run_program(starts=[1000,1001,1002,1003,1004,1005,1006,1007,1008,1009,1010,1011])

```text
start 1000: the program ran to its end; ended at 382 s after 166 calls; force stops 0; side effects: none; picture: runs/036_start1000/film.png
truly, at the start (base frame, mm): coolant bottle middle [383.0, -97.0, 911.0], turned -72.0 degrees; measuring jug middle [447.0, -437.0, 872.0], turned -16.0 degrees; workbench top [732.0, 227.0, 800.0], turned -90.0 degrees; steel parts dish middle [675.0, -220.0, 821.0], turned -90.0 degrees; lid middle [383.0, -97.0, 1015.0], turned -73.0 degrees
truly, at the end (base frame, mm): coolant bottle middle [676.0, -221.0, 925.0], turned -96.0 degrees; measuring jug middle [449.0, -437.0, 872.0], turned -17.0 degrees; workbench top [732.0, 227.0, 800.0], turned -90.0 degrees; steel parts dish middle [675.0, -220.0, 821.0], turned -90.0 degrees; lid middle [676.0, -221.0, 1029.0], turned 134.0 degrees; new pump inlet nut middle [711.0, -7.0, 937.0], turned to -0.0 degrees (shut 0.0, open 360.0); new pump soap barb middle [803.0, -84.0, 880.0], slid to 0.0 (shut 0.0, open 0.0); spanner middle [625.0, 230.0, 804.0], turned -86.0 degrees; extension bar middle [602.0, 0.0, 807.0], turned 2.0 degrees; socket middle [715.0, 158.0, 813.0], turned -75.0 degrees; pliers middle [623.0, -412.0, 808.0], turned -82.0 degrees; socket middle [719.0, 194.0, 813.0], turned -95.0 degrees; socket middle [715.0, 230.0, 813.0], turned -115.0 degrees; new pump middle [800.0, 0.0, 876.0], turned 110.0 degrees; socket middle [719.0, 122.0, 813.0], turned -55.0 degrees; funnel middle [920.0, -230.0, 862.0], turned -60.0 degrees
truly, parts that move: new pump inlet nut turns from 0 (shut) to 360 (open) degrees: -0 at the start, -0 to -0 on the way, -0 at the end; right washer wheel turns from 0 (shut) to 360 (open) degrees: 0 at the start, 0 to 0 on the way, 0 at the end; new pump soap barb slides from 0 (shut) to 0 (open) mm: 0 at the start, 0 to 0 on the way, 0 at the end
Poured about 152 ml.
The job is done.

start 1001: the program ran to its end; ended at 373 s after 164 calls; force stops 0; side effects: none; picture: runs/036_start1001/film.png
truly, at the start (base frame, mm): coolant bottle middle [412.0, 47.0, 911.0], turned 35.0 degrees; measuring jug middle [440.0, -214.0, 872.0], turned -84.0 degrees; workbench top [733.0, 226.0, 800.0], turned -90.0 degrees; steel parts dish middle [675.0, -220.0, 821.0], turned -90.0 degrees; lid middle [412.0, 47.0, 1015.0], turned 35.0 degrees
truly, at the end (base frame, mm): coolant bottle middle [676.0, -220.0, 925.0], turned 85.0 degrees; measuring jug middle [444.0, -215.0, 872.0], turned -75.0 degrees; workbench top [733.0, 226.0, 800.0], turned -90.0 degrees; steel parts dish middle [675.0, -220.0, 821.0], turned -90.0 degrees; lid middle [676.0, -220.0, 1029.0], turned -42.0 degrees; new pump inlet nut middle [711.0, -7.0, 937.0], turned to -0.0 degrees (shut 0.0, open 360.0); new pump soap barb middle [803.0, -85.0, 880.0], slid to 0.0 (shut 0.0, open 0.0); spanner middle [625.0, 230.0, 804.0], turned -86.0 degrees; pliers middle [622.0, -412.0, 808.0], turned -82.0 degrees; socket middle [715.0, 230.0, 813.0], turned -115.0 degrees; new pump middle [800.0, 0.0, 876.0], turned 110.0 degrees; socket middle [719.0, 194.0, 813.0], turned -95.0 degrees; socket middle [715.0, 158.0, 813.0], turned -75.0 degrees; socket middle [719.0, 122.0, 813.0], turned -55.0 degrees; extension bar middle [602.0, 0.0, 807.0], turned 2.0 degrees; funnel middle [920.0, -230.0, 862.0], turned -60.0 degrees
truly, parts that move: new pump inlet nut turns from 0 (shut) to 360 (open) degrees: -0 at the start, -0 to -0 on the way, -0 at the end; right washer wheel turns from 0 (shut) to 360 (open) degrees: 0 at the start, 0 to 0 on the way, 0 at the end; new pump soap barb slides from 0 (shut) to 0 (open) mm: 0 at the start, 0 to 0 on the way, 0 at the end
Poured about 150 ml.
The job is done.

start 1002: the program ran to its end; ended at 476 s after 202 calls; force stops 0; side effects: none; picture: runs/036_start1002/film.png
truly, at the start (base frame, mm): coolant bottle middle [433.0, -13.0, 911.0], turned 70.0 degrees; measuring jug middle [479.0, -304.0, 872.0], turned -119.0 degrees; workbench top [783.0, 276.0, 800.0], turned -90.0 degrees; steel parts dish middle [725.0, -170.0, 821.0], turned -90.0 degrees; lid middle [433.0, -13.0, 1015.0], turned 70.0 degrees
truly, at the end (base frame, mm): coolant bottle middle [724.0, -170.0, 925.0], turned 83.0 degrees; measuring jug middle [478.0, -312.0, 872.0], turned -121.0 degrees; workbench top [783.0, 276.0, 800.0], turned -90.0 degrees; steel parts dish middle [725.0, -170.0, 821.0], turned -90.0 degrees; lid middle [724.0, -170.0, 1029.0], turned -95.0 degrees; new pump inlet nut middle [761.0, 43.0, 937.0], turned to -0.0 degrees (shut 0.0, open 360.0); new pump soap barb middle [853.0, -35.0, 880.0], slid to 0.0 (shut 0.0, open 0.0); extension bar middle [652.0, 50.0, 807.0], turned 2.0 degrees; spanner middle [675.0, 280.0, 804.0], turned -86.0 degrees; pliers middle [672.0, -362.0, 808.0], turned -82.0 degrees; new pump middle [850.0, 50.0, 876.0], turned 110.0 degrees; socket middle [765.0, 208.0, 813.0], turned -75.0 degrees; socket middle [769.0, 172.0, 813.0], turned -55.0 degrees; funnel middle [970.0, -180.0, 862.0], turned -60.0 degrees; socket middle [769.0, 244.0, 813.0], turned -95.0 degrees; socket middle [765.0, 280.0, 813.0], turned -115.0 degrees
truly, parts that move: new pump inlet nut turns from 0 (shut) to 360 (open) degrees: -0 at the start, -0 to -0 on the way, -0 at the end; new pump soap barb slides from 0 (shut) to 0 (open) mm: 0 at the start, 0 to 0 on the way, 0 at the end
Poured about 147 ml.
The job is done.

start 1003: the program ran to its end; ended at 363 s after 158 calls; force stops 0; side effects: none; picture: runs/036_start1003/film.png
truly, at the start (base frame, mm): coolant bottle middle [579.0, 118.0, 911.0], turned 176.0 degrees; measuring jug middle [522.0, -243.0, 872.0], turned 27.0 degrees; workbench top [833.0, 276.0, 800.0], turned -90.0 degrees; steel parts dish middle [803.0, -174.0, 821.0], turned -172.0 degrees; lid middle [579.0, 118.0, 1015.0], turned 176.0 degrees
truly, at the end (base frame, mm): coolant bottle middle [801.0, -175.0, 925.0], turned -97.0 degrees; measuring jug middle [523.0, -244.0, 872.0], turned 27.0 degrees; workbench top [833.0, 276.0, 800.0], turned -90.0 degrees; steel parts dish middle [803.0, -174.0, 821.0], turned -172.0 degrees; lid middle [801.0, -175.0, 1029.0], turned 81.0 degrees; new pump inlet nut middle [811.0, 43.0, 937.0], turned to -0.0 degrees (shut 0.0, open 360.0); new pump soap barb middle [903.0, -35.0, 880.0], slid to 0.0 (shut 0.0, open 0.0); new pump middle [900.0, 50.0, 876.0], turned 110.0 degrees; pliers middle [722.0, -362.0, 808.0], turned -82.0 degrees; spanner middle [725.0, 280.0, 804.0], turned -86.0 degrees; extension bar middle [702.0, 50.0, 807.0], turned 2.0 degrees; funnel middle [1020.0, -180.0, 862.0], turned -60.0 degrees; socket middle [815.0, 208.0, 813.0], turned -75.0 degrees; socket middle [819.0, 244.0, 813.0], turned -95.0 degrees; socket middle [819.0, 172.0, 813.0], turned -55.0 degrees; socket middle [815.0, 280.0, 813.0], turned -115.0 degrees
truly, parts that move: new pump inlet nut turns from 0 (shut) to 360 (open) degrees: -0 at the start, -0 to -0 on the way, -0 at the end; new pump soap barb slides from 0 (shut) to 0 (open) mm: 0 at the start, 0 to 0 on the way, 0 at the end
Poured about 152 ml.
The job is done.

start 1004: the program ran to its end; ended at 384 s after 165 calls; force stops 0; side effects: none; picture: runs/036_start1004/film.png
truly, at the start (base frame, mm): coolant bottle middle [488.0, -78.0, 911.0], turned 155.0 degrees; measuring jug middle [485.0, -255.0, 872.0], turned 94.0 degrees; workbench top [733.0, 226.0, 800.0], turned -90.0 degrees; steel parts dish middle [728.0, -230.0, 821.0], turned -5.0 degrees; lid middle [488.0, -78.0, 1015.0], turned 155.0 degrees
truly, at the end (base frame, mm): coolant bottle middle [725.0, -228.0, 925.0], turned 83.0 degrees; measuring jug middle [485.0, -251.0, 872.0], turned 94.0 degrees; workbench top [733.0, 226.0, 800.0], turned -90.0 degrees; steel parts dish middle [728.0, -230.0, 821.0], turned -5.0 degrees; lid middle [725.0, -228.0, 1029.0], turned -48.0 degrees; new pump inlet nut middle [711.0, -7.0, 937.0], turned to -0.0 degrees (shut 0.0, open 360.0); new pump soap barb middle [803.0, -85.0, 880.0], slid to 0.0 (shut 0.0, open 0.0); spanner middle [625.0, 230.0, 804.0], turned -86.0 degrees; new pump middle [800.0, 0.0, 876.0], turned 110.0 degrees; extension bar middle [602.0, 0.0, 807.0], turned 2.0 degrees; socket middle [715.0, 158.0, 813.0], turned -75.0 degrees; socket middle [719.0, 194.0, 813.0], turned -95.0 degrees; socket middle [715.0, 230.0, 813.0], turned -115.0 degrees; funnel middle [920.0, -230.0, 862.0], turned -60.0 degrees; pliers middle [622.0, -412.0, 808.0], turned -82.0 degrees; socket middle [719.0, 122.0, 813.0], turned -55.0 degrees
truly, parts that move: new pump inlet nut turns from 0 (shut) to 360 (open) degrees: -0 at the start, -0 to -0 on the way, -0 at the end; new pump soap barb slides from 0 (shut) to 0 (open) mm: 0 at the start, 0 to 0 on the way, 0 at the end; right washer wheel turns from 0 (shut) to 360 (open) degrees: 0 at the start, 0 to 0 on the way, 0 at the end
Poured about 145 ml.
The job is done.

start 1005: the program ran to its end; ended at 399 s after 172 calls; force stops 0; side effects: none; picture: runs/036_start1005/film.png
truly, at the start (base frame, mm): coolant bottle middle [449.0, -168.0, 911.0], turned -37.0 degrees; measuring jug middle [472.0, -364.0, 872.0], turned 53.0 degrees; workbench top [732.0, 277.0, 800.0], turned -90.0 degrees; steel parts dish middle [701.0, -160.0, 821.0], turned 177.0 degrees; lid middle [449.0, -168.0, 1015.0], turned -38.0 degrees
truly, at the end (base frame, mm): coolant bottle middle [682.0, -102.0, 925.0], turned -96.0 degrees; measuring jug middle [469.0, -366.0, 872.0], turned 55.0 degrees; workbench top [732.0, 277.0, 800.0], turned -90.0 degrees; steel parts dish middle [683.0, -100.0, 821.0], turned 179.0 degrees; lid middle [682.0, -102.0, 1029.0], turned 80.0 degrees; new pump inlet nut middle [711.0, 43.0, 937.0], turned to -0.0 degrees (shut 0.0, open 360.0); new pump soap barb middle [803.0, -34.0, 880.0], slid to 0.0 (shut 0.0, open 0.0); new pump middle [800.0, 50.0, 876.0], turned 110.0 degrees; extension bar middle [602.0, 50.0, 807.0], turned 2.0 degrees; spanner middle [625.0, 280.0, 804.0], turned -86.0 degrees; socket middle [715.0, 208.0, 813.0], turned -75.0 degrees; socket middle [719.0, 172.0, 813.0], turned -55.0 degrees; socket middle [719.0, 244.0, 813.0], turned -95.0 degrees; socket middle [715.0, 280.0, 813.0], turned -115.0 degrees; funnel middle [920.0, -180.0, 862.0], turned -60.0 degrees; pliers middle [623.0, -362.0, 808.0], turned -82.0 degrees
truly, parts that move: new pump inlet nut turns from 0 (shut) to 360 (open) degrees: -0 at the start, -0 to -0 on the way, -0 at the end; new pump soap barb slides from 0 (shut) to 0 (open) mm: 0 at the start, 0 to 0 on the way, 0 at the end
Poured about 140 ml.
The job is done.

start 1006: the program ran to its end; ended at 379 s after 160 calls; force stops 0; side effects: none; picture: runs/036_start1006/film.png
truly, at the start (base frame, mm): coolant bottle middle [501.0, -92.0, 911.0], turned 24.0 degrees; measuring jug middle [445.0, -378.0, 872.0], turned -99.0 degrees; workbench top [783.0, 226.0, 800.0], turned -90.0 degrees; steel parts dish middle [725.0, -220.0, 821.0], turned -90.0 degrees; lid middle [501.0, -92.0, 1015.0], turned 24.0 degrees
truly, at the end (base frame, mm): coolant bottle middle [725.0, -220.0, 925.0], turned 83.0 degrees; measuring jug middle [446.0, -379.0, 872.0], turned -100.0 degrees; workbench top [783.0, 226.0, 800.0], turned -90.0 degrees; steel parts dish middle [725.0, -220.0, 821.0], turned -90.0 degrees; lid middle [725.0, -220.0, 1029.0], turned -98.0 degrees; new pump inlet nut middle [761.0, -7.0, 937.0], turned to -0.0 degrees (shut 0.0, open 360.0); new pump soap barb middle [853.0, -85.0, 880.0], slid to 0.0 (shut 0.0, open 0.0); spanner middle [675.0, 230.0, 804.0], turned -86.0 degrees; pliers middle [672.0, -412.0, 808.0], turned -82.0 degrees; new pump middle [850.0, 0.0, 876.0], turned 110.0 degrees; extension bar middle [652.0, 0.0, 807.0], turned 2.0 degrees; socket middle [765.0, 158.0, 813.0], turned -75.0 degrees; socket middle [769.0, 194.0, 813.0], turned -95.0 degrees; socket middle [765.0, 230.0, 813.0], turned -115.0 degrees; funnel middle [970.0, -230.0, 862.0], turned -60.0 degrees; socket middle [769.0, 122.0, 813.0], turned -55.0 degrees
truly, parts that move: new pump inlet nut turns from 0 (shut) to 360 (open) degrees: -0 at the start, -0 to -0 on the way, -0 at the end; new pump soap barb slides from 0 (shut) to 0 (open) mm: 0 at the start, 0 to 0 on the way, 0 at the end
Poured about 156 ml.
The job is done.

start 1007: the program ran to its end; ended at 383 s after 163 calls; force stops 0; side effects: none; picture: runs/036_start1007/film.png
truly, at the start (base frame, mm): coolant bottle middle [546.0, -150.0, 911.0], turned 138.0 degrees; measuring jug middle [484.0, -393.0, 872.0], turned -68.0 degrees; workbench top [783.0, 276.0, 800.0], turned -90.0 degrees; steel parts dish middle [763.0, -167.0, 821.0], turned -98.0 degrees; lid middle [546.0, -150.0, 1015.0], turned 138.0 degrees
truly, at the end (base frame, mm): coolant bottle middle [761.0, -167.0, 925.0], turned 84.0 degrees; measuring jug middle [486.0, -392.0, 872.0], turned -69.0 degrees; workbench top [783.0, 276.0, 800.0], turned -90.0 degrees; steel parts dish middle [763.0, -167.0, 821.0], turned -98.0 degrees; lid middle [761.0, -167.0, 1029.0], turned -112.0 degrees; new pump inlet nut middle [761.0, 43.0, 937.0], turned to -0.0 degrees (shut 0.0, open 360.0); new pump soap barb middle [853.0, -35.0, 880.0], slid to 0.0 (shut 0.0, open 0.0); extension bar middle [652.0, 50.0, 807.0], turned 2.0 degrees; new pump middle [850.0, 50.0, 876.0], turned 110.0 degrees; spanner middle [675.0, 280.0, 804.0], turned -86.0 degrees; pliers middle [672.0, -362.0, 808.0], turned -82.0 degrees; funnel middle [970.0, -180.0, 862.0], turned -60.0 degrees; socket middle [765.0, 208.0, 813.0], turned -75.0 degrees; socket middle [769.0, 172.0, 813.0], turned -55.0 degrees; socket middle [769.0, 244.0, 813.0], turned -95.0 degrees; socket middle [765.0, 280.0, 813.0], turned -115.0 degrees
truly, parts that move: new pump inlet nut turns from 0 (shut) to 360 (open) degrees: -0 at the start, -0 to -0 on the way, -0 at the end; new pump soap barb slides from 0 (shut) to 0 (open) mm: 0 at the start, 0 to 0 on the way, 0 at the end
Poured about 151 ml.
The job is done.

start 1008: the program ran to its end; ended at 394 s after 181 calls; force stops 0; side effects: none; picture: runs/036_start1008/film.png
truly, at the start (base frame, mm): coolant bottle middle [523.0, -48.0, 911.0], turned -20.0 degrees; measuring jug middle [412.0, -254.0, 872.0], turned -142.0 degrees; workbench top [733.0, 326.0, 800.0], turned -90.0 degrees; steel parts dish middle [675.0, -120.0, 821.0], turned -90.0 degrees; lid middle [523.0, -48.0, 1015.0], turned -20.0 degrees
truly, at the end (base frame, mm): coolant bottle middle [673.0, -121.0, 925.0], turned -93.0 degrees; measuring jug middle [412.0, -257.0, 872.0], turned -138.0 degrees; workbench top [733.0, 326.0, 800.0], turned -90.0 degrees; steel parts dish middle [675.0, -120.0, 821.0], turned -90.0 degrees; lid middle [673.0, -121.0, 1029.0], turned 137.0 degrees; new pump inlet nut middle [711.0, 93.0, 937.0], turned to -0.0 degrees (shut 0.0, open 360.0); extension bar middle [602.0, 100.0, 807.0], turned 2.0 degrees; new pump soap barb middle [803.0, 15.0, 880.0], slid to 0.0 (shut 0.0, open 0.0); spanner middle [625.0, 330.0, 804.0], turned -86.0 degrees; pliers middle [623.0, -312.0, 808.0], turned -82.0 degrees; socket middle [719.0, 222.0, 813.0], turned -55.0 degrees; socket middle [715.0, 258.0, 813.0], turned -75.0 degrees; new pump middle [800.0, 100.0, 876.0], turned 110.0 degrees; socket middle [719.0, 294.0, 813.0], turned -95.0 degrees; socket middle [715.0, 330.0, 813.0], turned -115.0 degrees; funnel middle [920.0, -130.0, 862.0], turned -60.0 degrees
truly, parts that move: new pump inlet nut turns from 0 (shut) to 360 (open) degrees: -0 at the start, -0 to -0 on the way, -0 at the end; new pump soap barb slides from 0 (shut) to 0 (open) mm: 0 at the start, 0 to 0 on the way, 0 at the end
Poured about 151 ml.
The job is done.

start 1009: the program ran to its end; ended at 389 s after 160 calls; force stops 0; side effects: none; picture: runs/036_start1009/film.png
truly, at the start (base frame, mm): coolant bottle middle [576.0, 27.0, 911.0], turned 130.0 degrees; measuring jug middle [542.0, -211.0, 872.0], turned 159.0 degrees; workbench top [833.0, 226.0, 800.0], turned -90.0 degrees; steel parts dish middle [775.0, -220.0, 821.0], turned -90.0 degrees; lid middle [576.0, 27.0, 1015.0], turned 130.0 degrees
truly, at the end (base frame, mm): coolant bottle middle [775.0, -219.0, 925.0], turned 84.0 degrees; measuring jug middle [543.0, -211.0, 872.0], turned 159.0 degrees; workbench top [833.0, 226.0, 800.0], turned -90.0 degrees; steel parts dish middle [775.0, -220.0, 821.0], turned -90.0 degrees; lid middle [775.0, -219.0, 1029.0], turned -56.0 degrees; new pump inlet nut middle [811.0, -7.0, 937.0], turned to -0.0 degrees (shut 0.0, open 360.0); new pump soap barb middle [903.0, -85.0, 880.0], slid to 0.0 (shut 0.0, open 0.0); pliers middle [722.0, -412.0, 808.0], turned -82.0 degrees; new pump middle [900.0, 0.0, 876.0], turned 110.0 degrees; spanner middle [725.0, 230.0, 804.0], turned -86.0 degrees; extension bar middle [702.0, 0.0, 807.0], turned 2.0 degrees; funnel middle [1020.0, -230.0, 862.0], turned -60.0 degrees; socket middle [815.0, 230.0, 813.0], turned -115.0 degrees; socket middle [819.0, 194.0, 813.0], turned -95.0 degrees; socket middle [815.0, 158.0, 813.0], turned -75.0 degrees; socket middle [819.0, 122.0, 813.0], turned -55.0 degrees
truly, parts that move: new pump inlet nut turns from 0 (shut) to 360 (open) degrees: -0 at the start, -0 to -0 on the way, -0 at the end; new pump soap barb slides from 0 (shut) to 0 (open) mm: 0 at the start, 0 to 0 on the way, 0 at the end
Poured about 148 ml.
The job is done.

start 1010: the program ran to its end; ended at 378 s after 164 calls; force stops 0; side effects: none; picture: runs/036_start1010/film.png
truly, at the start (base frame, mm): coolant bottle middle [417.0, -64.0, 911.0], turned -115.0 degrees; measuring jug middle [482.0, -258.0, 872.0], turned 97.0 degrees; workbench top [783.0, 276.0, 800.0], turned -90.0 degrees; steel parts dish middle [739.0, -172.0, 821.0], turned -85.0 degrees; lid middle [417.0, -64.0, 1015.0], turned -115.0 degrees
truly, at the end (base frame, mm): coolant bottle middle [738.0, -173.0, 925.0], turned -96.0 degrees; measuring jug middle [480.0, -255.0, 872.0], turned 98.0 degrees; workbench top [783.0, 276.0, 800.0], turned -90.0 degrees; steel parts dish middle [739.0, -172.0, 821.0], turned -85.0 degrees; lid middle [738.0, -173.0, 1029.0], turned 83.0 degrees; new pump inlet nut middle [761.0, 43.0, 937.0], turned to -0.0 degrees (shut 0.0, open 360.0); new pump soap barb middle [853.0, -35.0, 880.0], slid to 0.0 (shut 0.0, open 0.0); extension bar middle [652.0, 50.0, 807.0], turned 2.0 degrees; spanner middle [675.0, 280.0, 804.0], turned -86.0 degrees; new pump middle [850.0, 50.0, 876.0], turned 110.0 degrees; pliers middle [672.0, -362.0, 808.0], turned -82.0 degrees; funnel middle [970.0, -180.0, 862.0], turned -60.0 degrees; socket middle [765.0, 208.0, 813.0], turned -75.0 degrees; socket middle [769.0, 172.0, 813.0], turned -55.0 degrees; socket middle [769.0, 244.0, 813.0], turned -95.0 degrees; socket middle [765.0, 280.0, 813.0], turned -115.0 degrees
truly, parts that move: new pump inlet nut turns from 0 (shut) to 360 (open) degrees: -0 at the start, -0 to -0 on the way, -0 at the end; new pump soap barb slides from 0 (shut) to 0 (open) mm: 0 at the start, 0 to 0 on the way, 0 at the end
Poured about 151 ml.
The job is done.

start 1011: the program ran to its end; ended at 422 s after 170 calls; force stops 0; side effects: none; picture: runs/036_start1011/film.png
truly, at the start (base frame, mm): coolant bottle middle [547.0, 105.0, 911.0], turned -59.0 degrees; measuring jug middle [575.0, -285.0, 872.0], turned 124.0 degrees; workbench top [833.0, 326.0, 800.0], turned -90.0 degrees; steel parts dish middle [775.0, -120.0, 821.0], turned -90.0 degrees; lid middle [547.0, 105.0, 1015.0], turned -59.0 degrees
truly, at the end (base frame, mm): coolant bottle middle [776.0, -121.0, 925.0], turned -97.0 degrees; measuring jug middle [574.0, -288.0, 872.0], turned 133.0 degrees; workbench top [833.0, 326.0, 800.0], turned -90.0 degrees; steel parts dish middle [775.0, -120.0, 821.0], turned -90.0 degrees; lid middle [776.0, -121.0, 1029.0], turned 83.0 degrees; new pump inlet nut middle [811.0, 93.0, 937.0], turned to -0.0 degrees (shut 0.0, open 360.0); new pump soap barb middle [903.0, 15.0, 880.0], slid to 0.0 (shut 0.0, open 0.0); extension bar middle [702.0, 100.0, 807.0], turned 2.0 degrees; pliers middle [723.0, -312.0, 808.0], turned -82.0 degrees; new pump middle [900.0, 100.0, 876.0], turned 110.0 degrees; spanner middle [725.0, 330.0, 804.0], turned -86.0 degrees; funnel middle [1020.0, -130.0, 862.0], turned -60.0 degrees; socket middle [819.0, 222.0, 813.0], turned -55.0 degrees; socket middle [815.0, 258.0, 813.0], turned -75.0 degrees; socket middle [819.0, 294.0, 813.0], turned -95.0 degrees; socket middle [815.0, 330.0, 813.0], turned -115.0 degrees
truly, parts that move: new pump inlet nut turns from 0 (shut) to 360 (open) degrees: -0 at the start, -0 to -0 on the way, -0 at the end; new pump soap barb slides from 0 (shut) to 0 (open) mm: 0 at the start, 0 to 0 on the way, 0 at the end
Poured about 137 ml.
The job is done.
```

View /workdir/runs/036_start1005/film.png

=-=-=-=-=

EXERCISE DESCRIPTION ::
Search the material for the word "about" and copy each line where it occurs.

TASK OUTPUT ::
Poured about 152 ml.
Poured about 150 ml.
Poured about 147 ml.
Poured about 152 ml.
Poured about 145 ml.
Poured about 140 ml.
Poured about 156 ml.
Poured about 151 ml.
Poured about 151 ml.
Poured about 148 ml.
Poured about 151 ml.
Poured about 137 ml.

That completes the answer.